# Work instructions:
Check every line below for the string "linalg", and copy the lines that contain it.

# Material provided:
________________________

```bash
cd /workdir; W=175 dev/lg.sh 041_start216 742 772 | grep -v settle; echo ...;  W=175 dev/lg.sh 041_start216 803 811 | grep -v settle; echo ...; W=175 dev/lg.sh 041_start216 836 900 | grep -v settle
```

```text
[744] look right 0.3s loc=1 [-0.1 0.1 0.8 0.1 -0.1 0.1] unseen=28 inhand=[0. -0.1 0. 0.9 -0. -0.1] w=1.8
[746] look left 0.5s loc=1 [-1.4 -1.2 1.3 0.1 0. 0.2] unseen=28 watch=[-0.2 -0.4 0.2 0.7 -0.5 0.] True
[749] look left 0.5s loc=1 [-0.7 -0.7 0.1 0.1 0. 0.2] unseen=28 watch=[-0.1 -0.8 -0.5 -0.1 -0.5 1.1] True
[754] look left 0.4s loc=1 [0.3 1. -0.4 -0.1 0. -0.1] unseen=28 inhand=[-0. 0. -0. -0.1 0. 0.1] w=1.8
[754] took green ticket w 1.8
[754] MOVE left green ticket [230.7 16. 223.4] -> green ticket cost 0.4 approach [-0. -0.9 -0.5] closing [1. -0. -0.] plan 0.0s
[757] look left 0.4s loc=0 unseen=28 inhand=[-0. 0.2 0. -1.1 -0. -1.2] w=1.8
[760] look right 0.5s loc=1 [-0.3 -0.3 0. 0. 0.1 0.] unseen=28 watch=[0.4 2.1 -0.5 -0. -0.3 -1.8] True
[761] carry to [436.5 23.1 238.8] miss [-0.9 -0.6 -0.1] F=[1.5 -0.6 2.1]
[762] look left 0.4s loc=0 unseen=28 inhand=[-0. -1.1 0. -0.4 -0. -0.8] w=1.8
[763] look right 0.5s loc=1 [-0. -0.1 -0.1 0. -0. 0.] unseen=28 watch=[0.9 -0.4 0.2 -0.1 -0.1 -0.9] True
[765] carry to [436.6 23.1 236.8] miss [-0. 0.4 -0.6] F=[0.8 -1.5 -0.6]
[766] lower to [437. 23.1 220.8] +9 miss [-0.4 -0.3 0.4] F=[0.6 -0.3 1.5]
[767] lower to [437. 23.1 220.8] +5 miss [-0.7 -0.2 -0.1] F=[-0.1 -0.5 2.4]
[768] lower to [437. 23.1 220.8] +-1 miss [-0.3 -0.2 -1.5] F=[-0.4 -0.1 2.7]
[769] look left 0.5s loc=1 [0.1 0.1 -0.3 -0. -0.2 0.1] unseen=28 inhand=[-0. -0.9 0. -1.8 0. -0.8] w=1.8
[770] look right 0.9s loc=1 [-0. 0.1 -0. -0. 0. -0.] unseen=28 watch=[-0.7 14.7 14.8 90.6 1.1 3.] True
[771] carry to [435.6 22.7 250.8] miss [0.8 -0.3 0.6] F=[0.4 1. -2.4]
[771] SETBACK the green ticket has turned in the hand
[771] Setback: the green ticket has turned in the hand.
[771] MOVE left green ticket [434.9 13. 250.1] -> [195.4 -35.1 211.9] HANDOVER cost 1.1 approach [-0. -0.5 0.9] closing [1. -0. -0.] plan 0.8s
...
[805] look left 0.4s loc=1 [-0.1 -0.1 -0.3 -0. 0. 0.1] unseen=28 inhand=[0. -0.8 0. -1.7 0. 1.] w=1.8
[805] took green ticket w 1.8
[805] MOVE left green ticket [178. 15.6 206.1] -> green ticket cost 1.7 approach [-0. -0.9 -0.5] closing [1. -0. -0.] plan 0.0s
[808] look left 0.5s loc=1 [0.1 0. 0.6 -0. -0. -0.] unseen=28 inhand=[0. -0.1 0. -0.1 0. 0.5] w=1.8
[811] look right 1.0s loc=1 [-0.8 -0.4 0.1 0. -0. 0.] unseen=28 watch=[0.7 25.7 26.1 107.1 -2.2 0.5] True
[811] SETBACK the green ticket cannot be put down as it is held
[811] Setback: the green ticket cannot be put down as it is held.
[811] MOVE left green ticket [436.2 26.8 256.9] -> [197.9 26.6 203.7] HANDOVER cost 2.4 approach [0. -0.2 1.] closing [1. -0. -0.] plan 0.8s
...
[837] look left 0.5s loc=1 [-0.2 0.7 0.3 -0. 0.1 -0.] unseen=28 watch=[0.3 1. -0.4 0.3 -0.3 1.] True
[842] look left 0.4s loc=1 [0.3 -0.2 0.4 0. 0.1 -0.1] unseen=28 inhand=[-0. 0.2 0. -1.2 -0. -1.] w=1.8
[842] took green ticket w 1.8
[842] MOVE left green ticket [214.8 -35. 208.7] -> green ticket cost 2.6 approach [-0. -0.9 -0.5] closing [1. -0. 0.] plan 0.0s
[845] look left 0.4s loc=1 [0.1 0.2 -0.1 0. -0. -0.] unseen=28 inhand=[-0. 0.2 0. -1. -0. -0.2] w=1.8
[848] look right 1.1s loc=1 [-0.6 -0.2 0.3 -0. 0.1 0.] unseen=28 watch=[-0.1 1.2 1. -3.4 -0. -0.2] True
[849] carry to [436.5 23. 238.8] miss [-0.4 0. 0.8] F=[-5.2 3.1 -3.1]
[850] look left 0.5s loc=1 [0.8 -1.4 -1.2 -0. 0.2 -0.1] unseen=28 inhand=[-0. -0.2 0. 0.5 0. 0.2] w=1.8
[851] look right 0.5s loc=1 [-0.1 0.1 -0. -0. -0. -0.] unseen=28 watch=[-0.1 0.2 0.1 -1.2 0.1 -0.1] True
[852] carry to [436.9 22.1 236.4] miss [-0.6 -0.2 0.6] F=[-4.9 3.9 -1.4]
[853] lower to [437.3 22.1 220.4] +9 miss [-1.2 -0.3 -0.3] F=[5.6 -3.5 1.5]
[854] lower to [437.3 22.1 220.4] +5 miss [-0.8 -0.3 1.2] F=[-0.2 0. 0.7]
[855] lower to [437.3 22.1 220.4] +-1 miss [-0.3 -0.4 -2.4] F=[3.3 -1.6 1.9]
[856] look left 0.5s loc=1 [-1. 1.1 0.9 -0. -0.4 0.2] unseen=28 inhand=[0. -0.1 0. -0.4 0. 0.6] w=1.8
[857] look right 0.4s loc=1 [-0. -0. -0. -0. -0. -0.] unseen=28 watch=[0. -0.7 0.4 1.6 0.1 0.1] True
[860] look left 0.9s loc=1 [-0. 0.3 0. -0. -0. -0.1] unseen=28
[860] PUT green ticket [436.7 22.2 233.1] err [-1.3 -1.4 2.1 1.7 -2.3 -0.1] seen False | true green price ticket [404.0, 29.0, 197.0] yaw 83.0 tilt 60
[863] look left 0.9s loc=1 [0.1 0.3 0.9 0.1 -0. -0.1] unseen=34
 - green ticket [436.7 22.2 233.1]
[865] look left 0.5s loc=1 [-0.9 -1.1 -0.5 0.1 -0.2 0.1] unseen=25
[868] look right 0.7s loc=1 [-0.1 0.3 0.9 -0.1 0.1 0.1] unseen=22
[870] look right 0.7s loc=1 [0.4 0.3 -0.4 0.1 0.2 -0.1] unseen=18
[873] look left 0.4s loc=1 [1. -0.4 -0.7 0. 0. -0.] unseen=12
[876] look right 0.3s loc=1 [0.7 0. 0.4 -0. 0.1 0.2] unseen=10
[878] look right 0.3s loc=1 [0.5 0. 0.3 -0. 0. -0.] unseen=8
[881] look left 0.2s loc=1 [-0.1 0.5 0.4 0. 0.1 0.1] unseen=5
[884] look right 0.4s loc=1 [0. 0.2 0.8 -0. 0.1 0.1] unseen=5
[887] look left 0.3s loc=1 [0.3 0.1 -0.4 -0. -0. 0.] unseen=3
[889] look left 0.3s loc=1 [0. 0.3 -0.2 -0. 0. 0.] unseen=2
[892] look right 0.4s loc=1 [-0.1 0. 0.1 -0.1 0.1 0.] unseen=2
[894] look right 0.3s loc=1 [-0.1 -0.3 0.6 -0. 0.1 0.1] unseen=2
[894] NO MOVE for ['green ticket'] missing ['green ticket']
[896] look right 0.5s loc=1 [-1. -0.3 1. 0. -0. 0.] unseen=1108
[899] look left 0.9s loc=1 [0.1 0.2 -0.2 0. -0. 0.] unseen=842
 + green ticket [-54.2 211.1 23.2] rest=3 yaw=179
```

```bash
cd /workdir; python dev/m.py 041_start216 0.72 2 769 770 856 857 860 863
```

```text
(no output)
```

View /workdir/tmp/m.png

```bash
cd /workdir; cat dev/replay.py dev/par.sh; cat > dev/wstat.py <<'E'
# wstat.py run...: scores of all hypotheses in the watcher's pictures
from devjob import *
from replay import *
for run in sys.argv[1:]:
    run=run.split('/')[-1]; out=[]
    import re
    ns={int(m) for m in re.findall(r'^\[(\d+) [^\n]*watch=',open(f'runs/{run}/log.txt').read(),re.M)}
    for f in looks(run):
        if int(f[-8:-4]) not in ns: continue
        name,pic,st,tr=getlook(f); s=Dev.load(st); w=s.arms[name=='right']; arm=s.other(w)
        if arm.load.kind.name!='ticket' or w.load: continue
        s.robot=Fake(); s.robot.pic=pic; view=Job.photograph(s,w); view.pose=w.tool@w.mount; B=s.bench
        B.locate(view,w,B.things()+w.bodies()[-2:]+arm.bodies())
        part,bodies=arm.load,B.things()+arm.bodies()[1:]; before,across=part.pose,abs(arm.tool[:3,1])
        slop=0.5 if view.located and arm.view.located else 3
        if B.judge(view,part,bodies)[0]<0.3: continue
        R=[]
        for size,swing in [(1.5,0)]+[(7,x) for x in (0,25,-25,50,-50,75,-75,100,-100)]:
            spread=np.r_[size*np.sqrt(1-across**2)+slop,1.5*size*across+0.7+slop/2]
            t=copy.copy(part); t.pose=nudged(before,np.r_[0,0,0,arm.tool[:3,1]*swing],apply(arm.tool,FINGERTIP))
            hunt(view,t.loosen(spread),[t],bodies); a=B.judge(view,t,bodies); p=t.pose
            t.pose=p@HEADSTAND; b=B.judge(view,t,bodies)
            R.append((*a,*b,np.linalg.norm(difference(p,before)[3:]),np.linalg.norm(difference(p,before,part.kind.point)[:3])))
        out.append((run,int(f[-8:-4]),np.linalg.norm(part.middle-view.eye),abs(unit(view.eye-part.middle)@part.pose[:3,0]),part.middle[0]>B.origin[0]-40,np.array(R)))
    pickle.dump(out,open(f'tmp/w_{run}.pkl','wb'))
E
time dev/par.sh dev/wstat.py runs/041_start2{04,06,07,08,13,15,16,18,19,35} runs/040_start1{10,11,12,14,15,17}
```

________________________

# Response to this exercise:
            R.append((*a,*b,np.linalg.norm(difference(p,before)[3:]),np.linalg.norm(difference(p,before,part.kind.point)[:3])))
        out.append((run,int(f[-8:-4]),np.linalg.norm(part.middle-view.eye),abs(unit(view.eye-part.middle)@part.pose[:3,0]),part.middle[0]>B.origin[0]-40,np.array(R)))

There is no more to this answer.